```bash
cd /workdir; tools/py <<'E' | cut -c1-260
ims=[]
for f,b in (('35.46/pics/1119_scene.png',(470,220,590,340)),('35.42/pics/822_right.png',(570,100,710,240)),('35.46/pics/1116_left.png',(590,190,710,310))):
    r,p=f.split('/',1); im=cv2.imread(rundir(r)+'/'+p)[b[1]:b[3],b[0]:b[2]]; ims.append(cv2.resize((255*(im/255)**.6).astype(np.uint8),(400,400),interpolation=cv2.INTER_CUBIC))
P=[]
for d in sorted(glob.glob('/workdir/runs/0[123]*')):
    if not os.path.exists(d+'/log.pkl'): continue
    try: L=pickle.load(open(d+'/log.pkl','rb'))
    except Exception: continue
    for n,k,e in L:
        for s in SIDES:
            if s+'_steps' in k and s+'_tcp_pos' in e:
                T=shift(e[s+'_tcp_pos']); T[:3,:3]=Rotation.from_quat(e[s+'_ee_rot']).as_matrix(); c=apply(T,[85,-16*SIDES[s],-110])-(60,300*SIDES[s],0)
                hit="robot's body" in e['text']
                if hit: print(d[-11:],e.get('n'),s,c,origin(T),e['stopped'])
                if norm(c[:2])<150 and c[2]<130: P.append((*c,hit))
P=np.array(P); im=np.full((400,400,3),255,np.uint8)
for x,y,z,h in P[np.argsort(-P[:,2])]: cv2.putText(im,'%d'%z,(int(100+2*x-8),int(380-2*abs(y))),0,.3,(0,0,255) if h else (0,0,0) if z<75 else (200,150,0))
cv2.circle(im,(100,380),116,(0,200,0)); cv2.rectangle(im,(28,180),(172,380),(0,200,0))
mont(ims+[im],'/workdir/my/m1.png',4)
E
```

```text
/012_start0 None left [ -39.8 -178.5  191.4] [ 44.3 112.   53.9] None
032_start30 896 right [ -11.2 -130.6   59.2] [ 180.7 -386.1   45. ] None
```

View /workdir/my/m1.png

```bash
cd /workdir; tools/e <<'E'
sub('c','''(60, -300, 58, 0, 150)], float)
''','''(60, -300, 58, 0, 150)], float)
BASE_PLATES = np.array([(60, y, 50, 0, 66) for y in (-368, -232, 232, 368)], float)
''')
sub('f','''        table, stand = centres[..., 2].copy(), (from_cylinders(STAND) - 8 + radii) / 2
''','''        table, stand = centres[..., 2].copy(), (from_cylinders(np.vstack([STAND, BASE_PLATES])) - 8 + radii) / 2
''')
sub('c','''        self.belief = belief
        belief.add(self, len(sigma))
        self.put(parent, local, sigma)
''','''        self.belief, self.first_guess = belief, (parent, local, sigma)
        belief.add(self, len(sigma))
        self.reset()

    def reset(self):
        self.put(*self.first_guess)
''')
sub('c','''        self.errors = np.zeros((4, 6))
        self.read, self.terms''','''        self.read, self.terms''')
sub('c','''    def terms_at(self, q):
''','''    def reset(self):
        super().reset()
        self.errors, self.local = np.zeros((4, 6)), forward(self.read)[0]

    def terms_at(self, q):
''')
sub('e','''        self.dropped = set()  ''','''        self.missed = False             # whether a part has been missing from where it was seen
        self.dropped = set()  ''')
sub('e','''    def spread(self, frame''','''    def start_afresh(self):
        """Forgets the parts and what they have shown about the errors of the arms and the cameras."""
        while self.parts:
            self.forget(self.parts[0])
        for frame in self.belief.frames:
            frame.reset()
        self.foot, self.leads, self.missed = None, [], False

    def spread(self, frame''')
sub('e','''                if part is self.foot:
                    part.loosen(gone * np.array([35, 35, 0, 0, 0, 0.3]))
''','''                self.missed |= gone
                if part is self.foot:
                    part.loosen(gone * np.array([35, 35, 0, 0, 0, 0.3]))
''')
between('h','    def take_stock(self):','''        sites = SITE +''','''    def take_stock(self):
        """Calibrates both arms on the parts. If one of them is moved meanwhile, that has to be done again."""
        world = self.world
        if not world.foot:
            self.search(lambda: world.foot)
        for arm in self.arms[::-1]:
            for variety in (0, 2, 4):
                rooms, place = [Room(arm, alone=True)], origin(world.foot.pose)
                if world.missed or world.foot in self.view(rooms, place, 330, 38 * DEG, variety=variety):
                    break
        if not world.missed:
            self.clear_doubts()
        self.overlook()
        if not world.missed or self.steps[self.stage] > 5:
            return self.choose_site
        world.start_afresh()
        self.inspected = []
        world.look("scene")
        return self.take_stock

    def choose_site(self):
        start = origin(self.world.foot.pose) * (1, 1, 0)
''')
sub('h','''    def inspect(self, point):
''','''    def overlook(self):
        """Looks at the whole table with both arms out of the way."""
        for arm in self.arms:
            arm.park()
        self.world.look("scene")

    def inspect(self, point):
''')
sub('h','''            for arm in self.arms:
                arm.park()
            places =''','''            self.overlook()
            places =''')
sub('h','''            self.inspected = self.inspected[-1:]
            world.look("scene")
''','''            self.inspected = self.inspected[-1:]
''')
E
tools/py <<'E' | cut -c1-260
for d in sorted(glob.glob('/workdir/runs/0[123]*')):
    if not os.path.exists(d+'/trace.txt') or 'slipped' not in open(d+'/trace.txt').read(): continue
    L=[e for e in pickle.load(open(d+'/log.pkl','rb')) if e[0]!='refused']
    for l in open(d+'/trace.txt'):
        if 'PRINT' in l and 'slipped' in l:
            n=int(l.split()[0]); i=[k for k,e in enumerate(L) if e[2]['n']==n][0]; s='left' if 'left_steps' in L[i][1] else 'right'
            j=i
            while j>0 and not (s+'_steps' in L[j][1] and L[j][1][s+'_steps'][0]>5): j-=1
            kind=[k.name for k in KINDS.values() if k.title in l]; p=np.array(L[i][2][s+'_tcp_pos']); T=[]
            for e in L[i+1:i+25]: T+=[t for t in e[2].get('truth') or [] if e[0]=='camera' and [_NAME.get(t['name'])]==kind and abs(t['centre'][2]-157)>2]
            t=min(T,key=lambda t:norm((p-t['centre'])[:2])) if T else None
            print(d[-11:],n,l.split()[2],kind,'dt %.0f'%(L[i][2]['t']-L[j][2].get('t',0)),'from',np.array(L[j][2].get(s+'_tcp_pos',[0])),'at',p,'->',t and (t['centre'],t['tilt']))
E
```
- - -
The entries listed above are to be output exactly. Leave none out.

```bash
cd /workdir; tools/py <<'E' | cut -c1-260
ims=[]
for f,b in (('35.46/pics/1119_scene.png',(470,220,590,340)),('35.42/pics/822_right.png',(570,100,710,240)),('35.46/pics/1116_left.png',(590,190,710,310))):
    r,p=f.split('/',1); im=cv2.imread(rundir(r)+'/'+p)[b[1]:b[3],b[0]:b[2]]; ims.append(cv2.resize((255*(im/255)**.6).astype(np.uint8),(400,400),interpolation=cv2.INTER_CUBIC))
P=[]
for d in sorted(glob.glob('/workdir/runs/0[123]*')):
    if not os.path.exists(d+'/log.pkl'): continue
    try: L=pickle.load(open(d+'/log.pkl','rb'))
    except Exception: continue
    for n,k,e in L:
        for s in SIDES:
            if s+'_steps' in k and s+'_tcp_pos' in e:
                T=shift(e[s+'_tcp_pos']); T[:3,:3]=Rotation.from_quat(e[s+'_ee_rot']).as_matrix(); c=apply(T,[85,-16*SIDES[s],-110])-(60,300*SIDES[s],0)
                hit="robot's body" in e['text']
                if hit: print(d[-11:],e.get('n'),s,c,origin(T),e['stopped'])
                if norm(c[:2])<150 and c[2]<130: P.append((*c,hit))
P=np.array(P); im=np.full((400,400,3),255,np.uint8)
for x,y,z,h in P[np.argsort(-P[:,2])]: cv2.putText(im,'%d'%z,(int(100+2*x-8),int(380-2*abs(y))),0,.3,(0,0,255) if h else (0,0,0) if z<75 else (200,150,0))
cv2.circle(im,(100,380),116,(0,200,0)); cv2.rectangle(im,(28,180),(172,380),(0,200,0))
mont(ims+[im],'/workdir/my/m1.png',4)
E
```

```text
/012_start0 None left [ -39.8 -178.5  191.4] [ 44.3 112.   53.9] None
032_start30 896 right [ -11.2 -130.6   59.2] [ 180.7 -386.1   45. ] None
```

View /workdir/my/m1.png

```bash
cd /workdir; tools/e <<'E'
sub('c','''(60, -300, 58, 0, 150)], float)
''','''(60, -300, 58, 0, 150)], float)
BASE_PLATES = np.array([(60, y, 50, 0, 66) for y in (-368, -232, 232, 368)], float)
''')
sub('f','''        table, stand = centres[..., 2].copy(), (from_cylinders(STAND) - 8 + radii) / 2
''','''        table, stand = centres[..., 2].copy(), (from_cylinders(np.vstack([STAND, BASE_PLATES])) - 8 + radii) / 2
''')
sub('c','''        self.belief = belief
        belief.add(self, len(sigma))
        self.put(parent, local, sigma)
''','''        self.belief, self.first_guess = belief, (parent, local, sigma)
        belief.add(self, len(sigma))
        self.reset()

    def reset(self):
        self.put(*self.first_guess)
''')
sub('c','''        self.errors = np.zeros((4, 6))
        self.read, self.terms''','''        self.read, self.terms''')
sub('c','''    def terms_at(self, q):
''','''    def reset(self):
        super().reset()
        self.errors, self.local = np.zeros((4, 6)), forward(self.read)[0]

    def terms_at(self, q):
''')
sub('e','''        self.dropped = set()  ''','''        self.missed = False             # whether a part has been missing from where it was seen
        self.dropped = set()  ''')
sub('e','''    def spread(self, frame''','''    def start_afresh(self):
        """Forgets the parts and what they have shown about the errors of the arms and the cameras."""
        while self.parts:
            self.forget(self.parts[0])
        for frame in self.belief.frames:
            frame.reset()
        self.foot, self.leads, self.missed = None, [], False

    def spread(self, frame''')
sub('e','''                if part is self.foot:
                    part.loosen(gone * np.array([35, 35, 0, 0, 0, 0.3]))
''','''                self.missed |= gone
                if part is self.foot:
                    part.loosen(gone * np.array([35, 35, 0, 0, 0, 0.3]))
''')
between('h','    def take_stock(self):','''        sites = SITE +''','''    def take_stock(self):
        """Calibrates both arms on the parts. If one of them is moved meanwhile, that has to be done again."""
        world = self.world
        if not world.foot:
            self.search(lambda: world.foot)
        for arm in self.arms[::-1]:
            for variety in (0, 2, 4):
                rooms, place = [Room(arm, alone=True)], origin(world.foot.pose)
                if world.missed or world.foot in self.view(rooms, place, 330, 38 * DEG, variety=variety):
                    break
        if not world.missed:
            self.clear_doubts()
        self.overlook()
        if not world.missed or self.steps[self.stage] > 5:
            return self.choose_site
        world.start_afresh()
        self.inspected = []
        world.look("scene")
        return self.take_stock

    def choose_site(self):
        start = origin(self.world.foot.pose) * (1, 1, 0)
''')
sub('h','''    def inspect(self, point):
''','''    def overlook(self):
        """Looks at the whole table with both arms out of the way."""
        for arm in self.arms:
            arm.park()
        self.world.look("scene")

    def inspect(self, point):
''')
sub('h','''            for arm in self.arms:
                arm.park()
            places =''','''            self.overlook()
            places =''')
sub('h','''            self.inspected = self.inspected[-1:]
            world.look("scene")
''','''            self.inspected = self.inspected[-1:]
''')
E
tools/py <<'E' | cut -c1-260
for d in sorted(glob.glob('/workdir/runs/0[123]*')):
    if not os.path.exists(d+'/trace.txt') or 'slipped' not in open(d+'/trace.txt').read(): continue
    L=[e for e in pickle.load(open(d+'/log.pkl','rb')) if e[0]!='refused']
    for l in open(d+'/trace.txt'):
        if 'PRINT' in l and 'slipped' in l:
            n=int(l.split()[0]); i=[k for k,e in enumerate(L) if e[2]['n']==n][0]; s='left' if 'left_steps' in L[i][1] else 'right'
            j=i
            while j>0 and not (s+'_steps' in L[j][1] and L[j][1][s+'_steps'][0]>5): j-=1
            kind=[k.name for k in KINDS.values() if k.title in l]; p=np.array(L[i][2][s+'_tcp_pos']); T=[]
            for e in L[i+1:i+25]: T+=[t for t in e[2].get('truth') or [] if e[0]=='camera' and [_NAME.get(t['name'])]==kind and abs(t['centre'][2]-157)>2]
            t=min(T,key=lambda t:norm((p-t['centre'])[:2])) if T else None
            print(d[-11:],n,l.split()[2],kind,'dt %.0f'%(L[i][2]['t']-L[j][2].get('t',0)),'from',np.array(L[j][2].get(s+'_tcp_pos',[0])),'at',p,'->',t and (t['centre'],t['tilt']))
E
```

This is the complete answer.